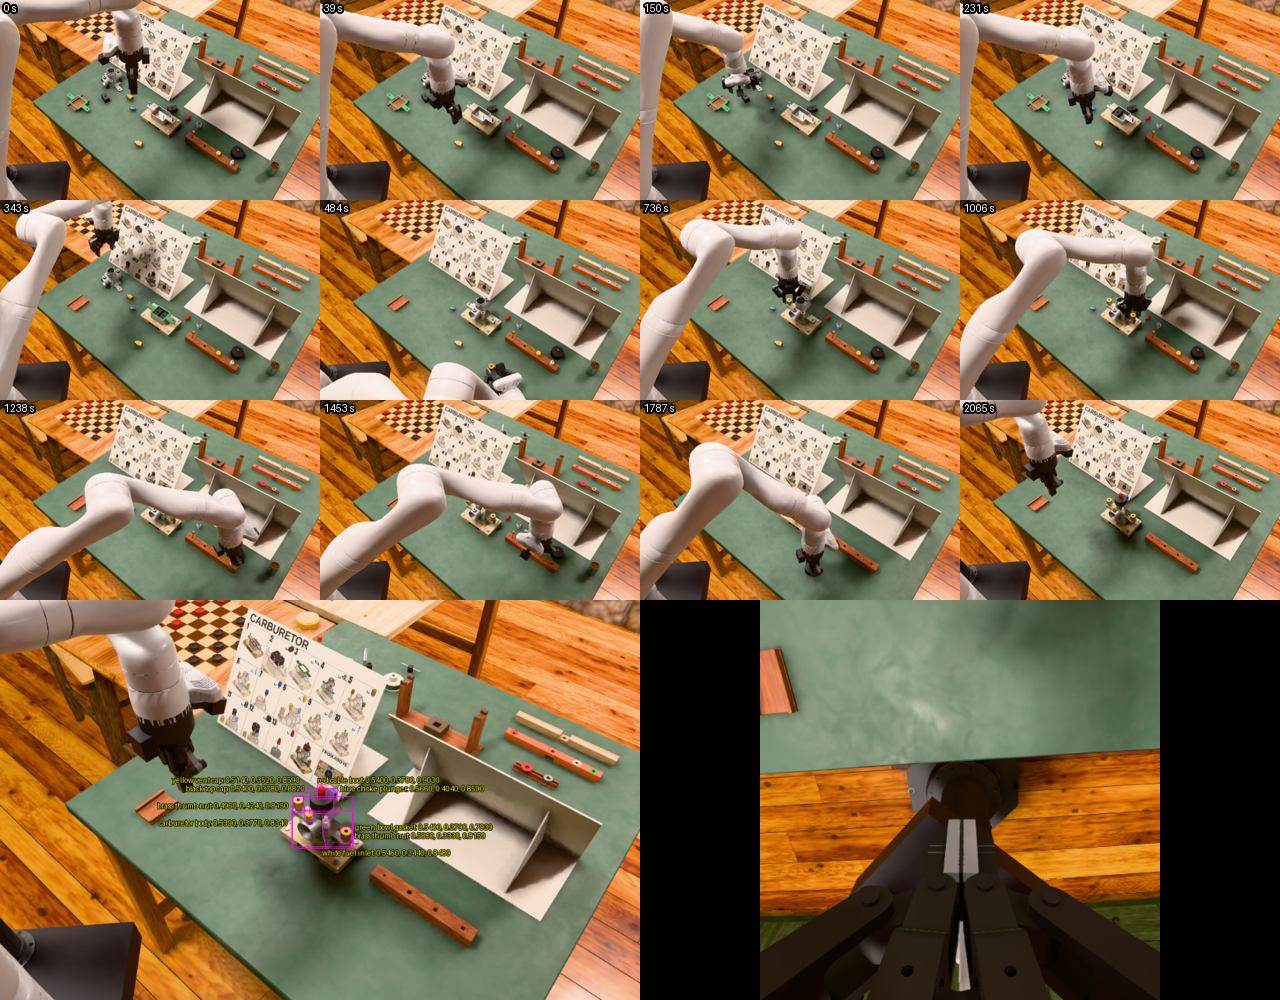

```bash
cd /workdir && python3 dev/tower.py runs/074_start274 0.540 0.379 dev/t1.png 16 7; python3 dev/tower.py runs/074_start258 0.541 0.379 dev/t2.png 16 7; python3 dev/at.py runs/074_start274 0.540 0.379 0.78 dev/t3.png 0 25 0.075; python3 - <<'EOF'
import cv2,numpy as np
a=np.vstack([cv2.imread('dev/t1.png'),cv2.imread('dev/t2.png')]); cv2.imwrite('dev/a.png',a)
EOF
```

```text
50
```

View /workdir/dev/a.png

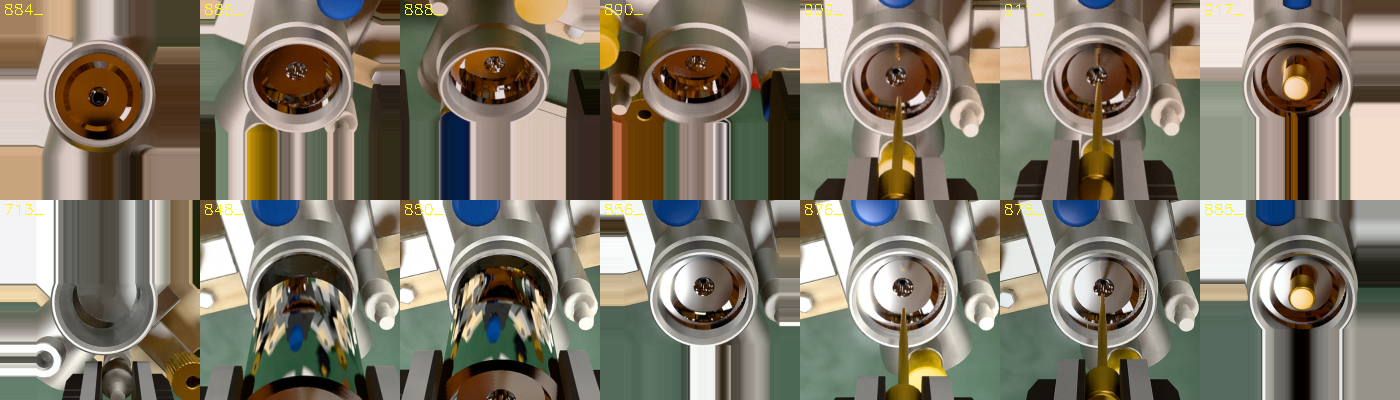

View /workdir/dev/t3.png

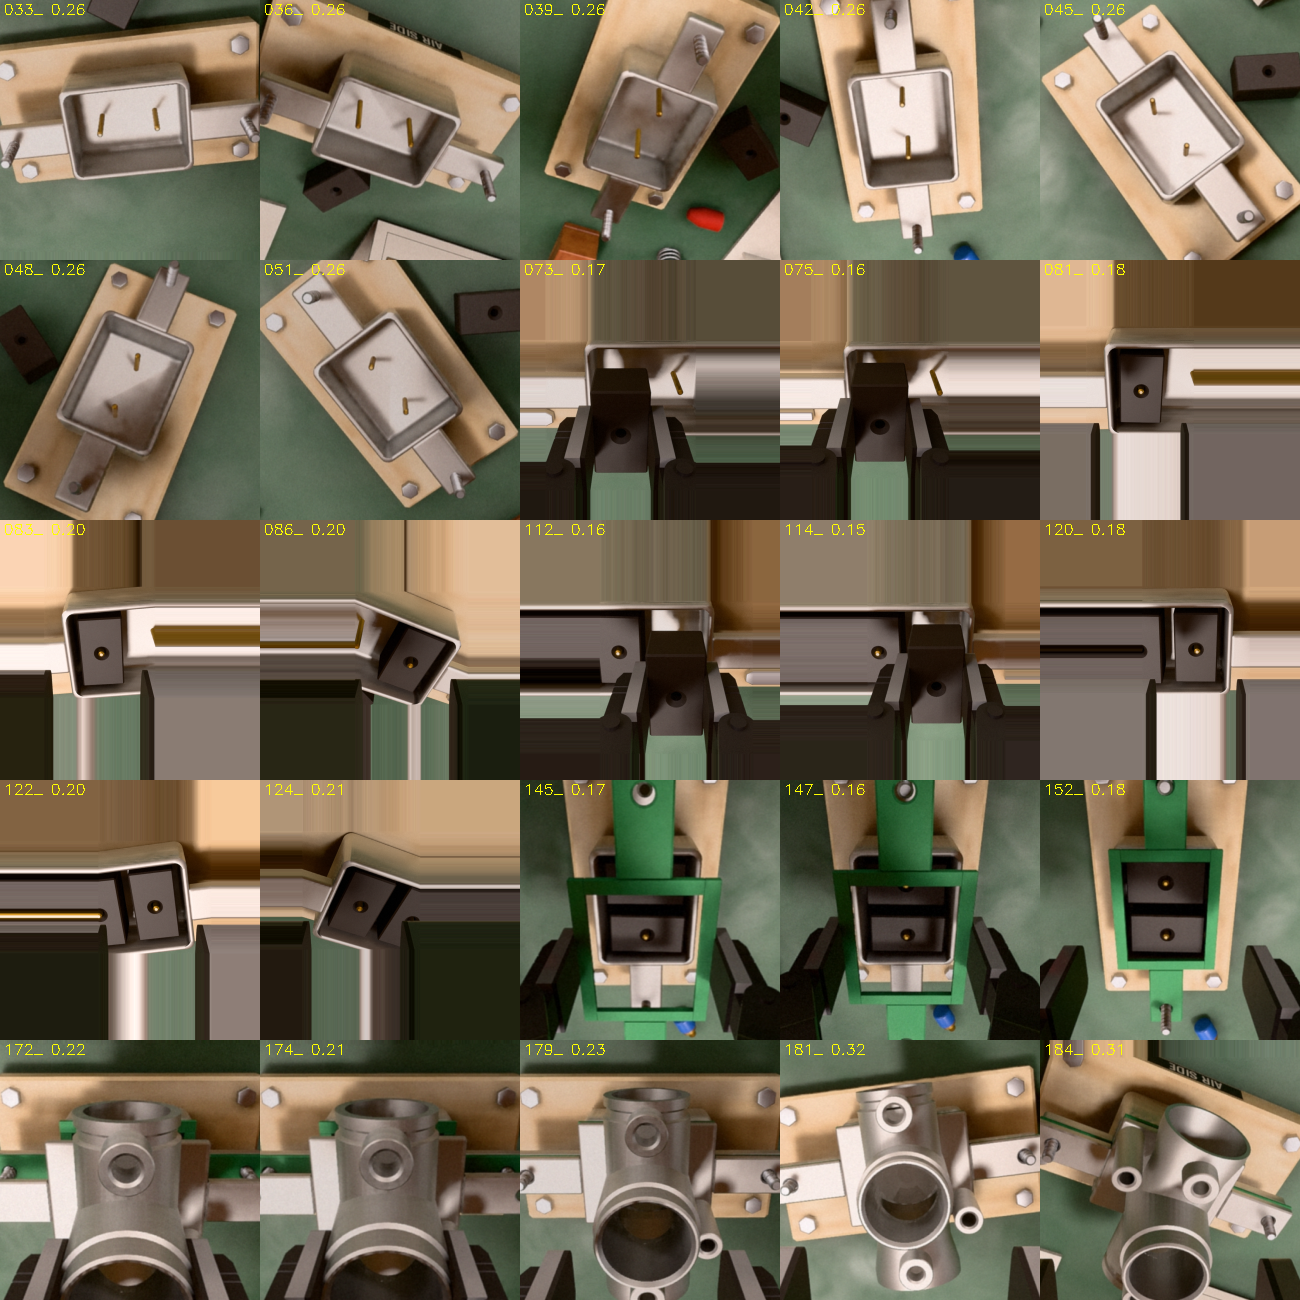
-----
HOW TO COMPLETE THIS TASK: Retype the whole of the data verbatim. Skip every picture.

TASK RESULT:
```bash
cd /workdir && python3 dev/tower.py runs/074_start274 0.540 0.379 dev/t1.png 16 7; python3 dev/tower.py runs/074_start258 0.541 0.379 dev/t2.png 16 7; python3 dev/at.py runs/074_start274 0.540 0.379 0.78 dev/t3.png 0 25 0.075; python3 - <<'EOF'
import cv2,numpy as np
a=np.vstack([cv2.imread('dev/t1.png'),cv2.imread('dev/t2.png')]); cv2.imwrite('dev/a.png',a)
EOF
```

```text
50
```

View /workdir/dev/a.png


View /workdir/dev/t3.png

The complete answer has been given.